“I wasn’t surprised, I was just scared,” student says after shooting

FAN Editor

SANTA FE, Texas — Three months after high school students across the U.S. mobilized and vowed “never again,” it has happened again — a deadly school shooting, “CBS Evening News” anchor Jeff Glor reports. It happened Friday morning at Santa Fe High School, about 30 miles southeast of Houston.

At least ten people were killed — nine students and one adult. Ten others were wounded. 

The chaos played out over police radio calls: “They’re having a shooting at the high school. Have an officer down, shooter not in custody.” 

“More shots fired, additional shots fired,” a voice over the radio said. “We have an active shooter, several people down. … He’s actively shooting. He’s in the art room. We’ve got shots fired right now guys,” it continued.

The fire alarm was pulled. The alleged shooter had a shotgun and .38 revolver.

Dakota Shrader, a sophomore, was in the building. 

“Soon as the alarms went off everyone started running outside and I looked at the building and all you could hear was ‘boom, boom, boom,’ and I just ran as fast as I could to the nearest floor so that I can hide and I called my mom,” she said.

Paige Curry, another student, called her mother, too. 

“I just told her, ‘Mom, there are gunshots. I heard four shots,'” she said. “And it was kind of — it was real. It was real this time.” 

Fleeing students were huddled onto fields away from the school as frightened parents raced to the scene looking for terrified children. 

The ten wounded were rushed to area hospitals. Six students were taken to Clear Lake Regional Medical Center. 

Thirty minutes after the initial call, the shooting was over — but the threat was not. School District Police Chief Walter Braun said explosive devices were found in the high school and surrounding areas adjacent to the high school. 

“Because of the threat of these explosives, community members should be on the lookout for anything that looks out of place,” he said. 

The devices included pressure cookers and pipe bombs. 

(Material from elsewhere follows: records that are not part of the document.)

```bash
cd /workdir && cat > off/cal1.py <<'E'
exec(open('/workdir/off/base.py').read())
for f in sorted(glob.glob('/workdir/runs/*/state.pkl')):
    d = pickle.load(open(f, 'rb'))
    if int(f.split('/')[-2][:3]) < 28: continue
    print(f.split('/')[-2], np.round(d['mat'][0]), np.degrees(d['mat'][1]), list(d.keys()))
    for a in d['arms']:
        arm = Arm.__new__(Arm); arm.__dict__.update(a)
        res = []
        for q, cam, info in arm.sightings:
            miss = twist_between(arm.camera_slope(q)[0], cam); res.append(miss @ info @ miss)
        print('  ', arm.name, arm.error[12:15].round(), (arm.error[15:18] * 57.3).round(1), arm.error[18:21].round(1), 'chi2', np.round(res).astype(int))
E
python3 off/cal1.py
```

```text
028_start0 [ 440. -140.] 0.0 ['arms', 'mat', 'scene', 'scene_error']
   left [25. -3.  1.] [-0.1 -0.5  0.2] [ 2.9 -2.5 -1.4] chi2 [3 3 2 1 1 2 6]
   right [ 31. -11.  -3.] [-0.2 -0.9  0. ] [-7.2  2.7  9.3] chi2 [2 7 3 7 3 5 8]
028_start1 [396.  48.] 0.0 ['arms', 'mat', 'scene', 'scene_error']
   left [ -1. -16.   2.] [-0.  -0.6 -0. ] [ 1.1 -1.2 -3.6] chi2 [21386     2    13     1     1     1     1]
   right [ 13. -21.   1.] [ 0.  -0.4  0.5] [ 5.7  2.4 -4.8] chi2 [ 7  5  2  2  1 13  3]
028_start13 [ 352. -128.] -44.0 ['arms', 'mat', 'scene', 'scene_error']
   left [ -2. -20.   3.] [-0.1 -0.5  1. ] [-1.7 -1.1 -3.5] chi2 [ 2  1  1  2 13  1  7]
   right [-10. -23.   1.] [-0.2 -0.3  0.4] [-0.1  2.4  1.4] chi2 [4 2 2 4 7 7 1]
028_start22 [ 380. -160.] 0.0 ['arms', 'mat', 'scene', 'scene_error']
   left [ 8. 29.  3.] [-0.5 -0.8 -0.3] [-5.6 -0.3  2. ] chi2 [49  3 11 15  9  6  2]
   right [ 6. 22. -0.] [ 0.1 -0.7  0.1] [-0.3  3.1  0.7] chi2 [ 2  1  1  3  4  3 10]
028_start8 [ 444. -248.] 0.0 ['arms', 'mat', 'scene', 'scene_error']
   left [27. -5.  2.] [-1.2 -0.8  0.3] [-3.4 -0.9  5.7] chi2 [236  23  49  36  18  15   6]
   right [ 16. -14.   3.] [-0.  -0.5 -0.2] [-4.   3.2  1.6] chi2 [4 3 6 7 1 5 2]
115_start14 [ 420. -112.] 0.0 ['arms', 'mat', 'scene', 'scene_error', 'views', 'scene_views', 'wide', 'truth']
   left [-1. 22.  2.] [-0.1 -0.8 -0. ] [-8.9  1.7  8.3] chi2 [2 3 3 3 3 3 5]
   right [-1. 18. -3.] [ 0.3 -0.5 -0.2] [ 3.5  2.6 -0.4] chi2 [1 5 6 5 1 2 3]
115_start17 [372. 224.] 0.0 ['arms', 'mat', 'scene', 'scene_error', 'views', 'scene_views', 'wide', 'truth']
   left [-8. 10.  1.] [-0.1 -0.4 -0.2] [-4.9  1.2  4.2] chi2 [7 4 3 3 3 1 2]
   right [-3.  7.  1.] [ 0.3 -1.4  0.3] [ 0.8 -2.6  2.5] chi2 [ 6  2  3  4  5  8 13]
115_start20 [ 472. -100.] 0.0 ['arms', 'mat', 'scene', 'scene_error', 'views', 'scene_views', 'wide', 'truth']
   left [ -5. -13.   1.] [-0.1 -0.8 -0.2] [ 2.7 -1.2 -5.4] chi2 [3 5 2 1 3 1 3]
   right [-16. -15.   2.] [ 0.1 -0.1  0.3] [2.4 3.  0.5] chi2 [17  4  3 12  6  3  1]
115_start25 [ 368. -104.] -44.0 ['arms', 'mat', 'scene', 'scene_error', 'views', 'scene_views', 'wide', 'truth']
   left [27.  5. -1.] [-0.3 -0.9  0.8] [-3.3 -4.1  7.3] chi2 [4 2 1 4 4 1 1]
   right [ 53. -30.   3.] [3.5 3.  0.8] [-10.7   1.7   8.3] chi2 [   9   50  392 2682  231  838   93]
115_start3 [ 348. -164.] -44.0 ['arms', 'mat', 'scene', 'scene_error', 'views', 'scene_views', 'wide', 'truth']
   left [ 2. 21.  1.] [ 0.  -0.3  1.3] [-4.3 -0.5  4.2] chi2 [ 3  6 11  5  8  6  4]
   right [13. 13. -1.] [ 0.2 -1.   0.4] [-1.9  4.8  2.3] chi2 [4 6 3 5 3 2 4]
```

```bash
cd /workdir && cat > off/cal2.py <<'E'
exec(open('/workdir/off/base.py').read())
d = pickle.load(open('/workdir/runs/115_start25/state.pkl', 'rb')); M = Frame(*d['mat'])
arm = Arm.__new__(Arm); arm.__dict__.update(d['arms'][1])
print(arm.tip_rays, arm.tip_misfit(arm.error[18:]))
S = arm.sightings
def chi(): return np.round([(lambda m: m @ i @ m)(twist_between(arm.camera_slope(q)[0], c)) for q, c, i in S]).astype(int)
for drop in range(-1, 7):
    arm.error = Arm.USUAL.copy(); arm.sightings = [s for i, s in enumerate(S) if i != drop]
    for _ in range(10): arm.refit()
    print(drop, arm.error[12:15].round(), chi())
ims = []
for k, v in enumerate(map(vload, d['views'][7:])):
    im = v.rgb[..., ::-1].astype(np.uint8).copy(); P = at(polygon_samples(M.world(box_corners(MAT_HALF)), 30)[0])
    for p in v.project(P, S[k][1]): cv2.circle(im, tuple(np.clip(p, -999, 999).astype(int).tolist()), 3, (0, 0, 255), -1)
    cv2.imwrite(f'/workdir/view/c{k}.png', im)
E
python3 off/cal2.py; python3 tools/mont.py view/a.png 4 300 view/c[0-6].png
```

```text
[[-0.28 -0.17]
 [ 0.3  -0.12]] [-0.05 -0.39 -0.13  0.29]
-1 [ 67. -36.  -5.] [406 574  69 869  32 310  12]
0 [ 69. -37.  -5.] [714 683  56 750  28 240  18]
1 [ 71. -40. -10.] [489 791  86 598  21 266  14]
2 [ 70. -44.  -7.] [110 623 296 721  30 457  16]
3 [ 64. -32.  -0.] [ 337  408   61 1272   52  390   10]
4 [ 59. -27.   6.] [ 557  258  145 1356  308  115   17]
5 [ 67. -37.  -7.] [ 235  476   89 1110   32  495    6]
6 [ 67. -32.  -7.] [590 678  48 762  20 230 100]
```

Police say the 17-year-old suspected gunman, Dimitrios Pagourtzis, was a student at Sante Fe High School and is now in custody. Another student has been detained as a person of interest. 

Texas Governor Greg Abbott said the shooter wanted to commit suicide. 

“As you probably know, he gave himself up, so he didn’t have the courage to commit the suicide he wanted to earlier,” Abbott said. 

Curry, the student, said she wasn’t surprised a shooting unfolded.

“It’s been happening everywhere,” she said. “I felt — I’ve always kind of felt like eventually it was gonna happen here, too. So I don’t know. I wasn’t surprised, I was just scared.”

Back in April, Santa Fe students joined a nationwide school walkout to protest gun violence in the wake of the massacre at Marjory Stoneman Douglas High School in Parkland, Florida. Stoneman Douglas students tweeted their support Friday for Santa Fe, one saying “I should be celebrating my last day of high school, but instead my heart is broken to hear of the tragedy at Santa Fe.” 

President Trump was preparing to speak at a summit on prison reform Friday when he was forced to again address the nation’s plague of gun violence. There have already been 16 school shootings this year.

“This has been going on too long in our country,” Mr. Trump said. He expressed frustration and offered his support in the wake of the deadly shooting, CBS News’ Paula Reid reports. 

“My administration is determined to do everything in our power to protect our students, secure our schools,” he said.

Just three months ago, the president met with the victims of the Parkland, Florida, tragedy, and he promised those families he would make schools safer.

But his calls for stronger federal background checks and raising age limits nationwide on rifle purchases have gone nowhere.

At the state level, however, the Parkland families did see some success.

Florida’s Republican Governor Rick Scott pushed through a new law that raises the minimum age for buying rifles and provides more mental health counseling for troubled students. Florida’s new law also allows some school employees to be armed.